Monday, November 11, 2019

Brief Discovery Update on LUXCOM litigation v. Palmetto Bay. LUXCOM served discovery responses and objections on Friday, 11/08/2019. Status of case.

Petitioner, LUXCOM, filed its response and objections to Respondent’s, PALMETTO BAY, First Request For Production to Petitioner dated September 26, 2019 on Friday, 11/08/2019. CLICK HERE to view the complete 25 page document.

Also filed that same day, Friday, 11/08/2019, at 4:36 PM, was Petitioner, LUXCOM's, Notice of serving its Answers to the Respondent’s, VILLAGE OF PALMETTO BAY, First Set of Interrogatories propounded September 26, 2019. [CLICK HERE to view the Notice (no attached answers)]

Note that both were filed later than 30 days from service. There were no motions to compel discovery responses filed, so the only assumption is that either a short extension was negotiated between the attorneys or filed under threat of a motion to compel.

NEXT UP - The Village of Palmetto Bay will either accept the responses and objections or will see redress with the Judge to overrule the objections, compelling LUXCOM to make full discovery.  The Village responses to the discovery requests of LUXCOM filed 10/1/2019 are now due as well, absent an agreement to extend time (note that any response will likely include, both responses and objections similar to those raised by LUXCOM).

IMPACT: Unknown at this time as I am not privy to the actual documents, the sworn answers or documents. More updates will follow as more information comes to light. The Final Hearing currently remains on schedule for December 18 through 20, 2019; beginning at 9:00 a.m., at Palmetto Bay Village Hall.

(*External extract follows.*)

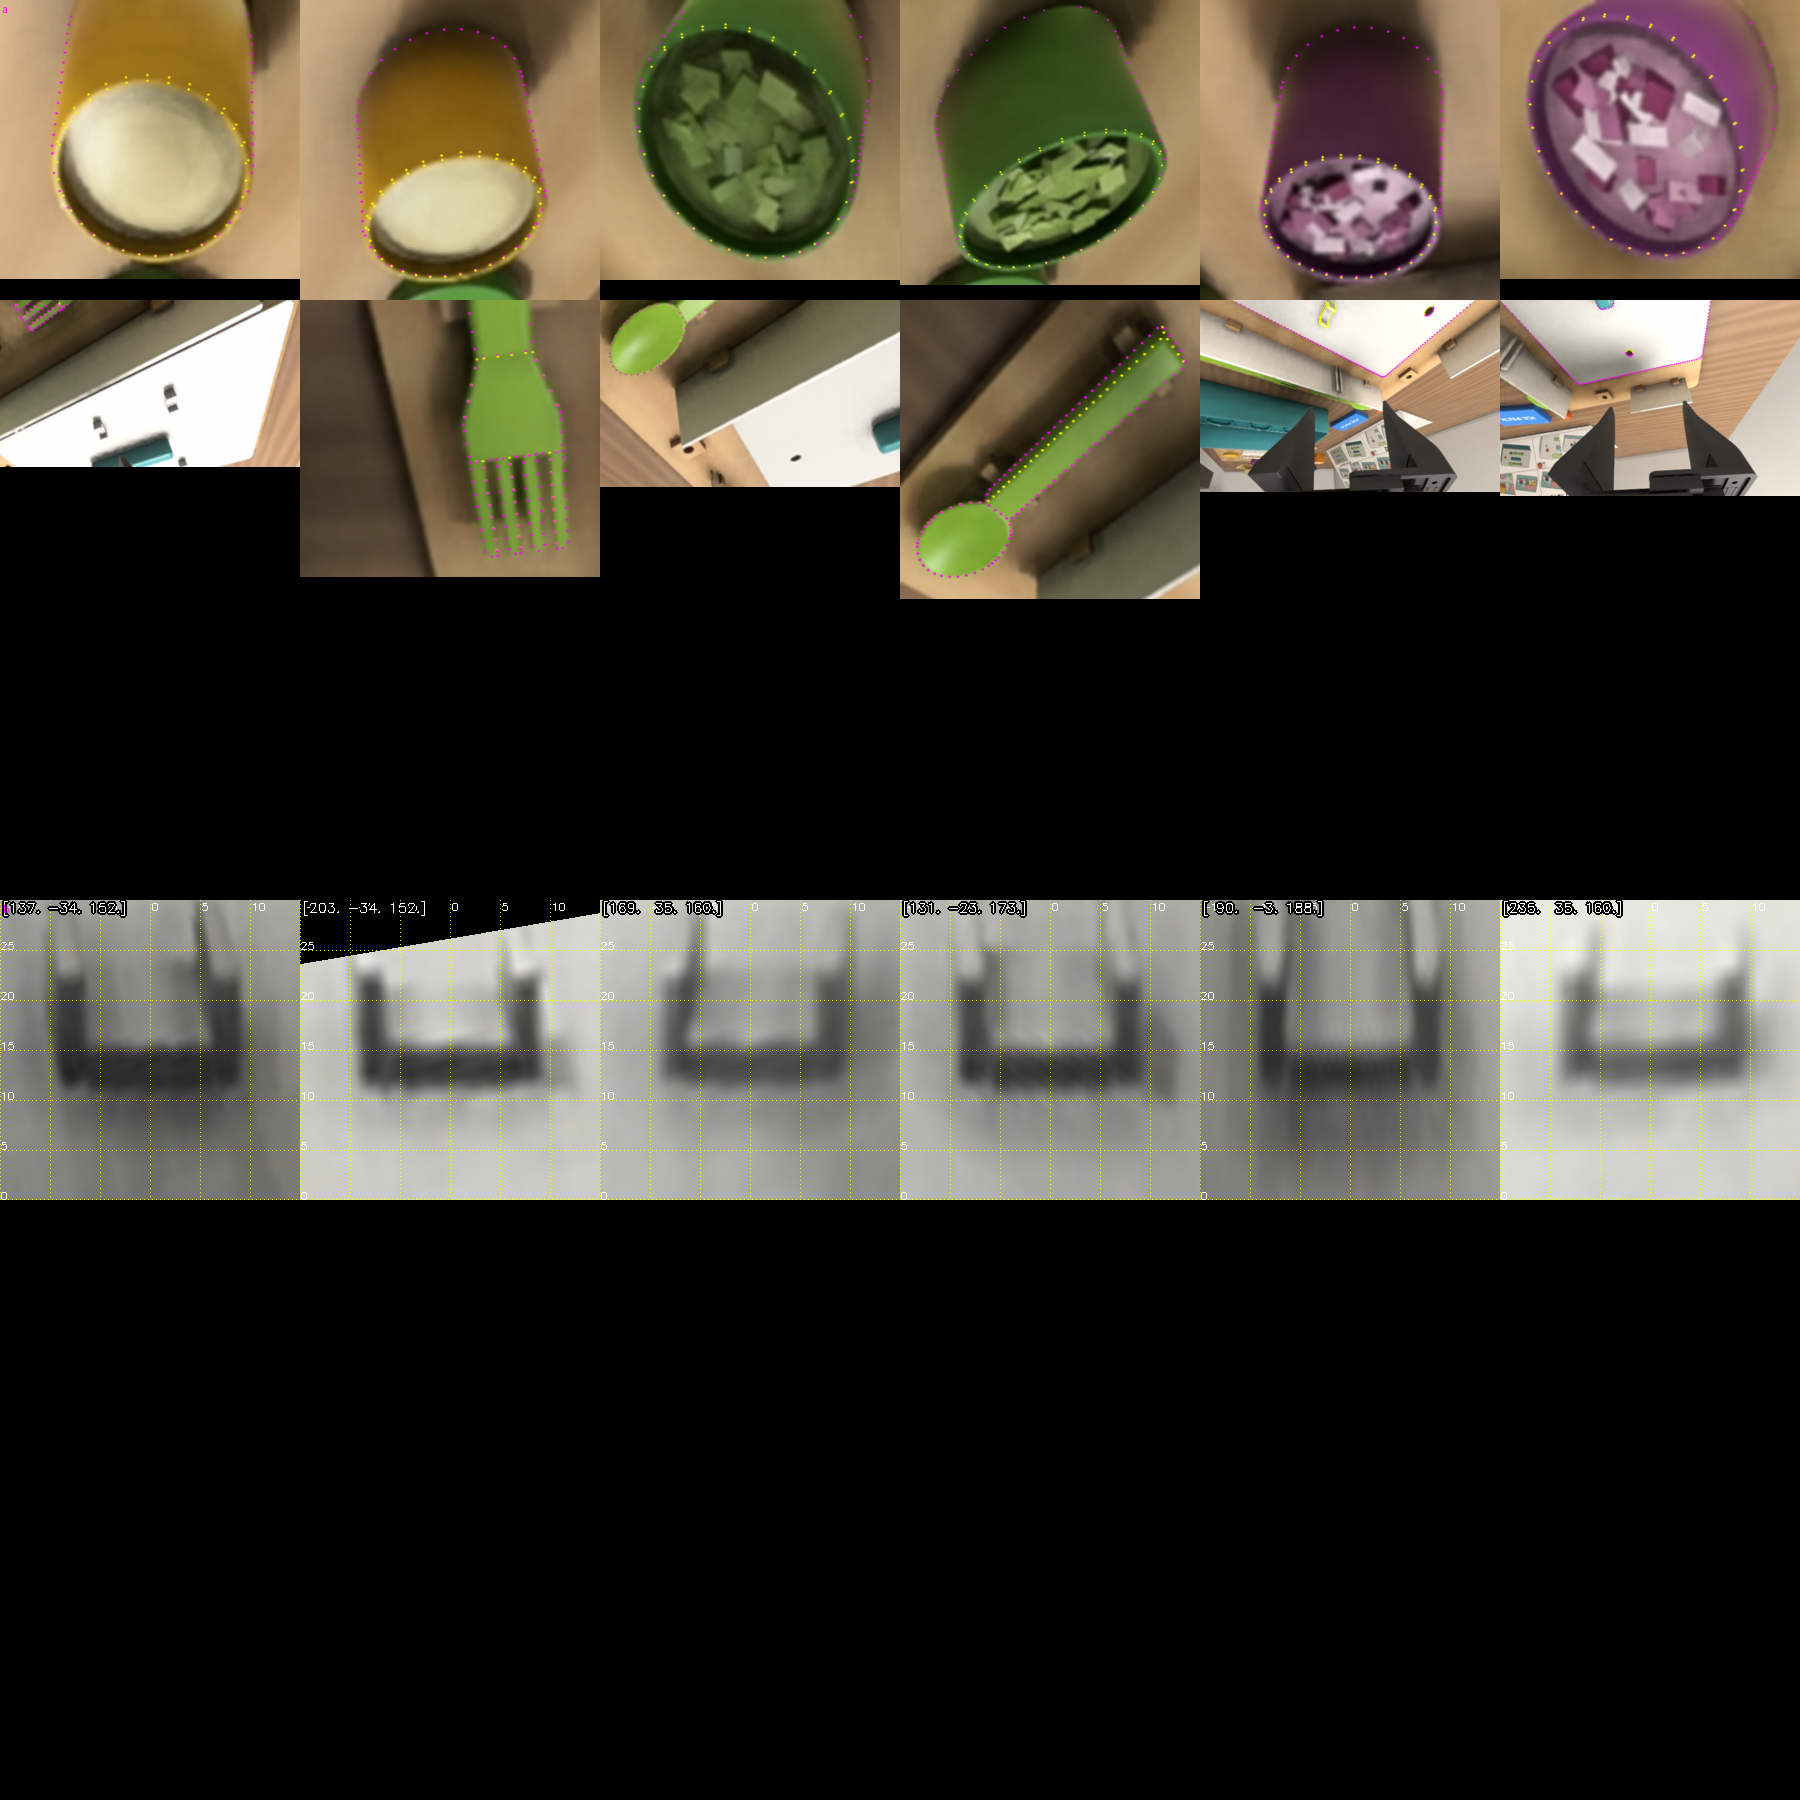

CONTINUING SPECIAL NOTE: Palmetto Bay officials continue to neglect to update the “litigation page” online to include any information relating to this action (or other recent actions) on the official village website (at least as of  10:00 AM, Monday, 11/11/2019). Posting would be for courtesy, as it is not required, but would aid in transparency. As pointed out previously, many of the documents from the prior administrations have been removed from public access online, casting shade on transparency as well as accessibility of these public records.

After all, if DOAH can post these (and many other) documents online, why can’t Palmetto Bay? Don't buy the "ADA" argument. DOAH/the Courts are under the same ADA requirements as any other government entity. There is no lack of ability for Palmetto Bay elected leaders, only a lack of will to make the records accessible.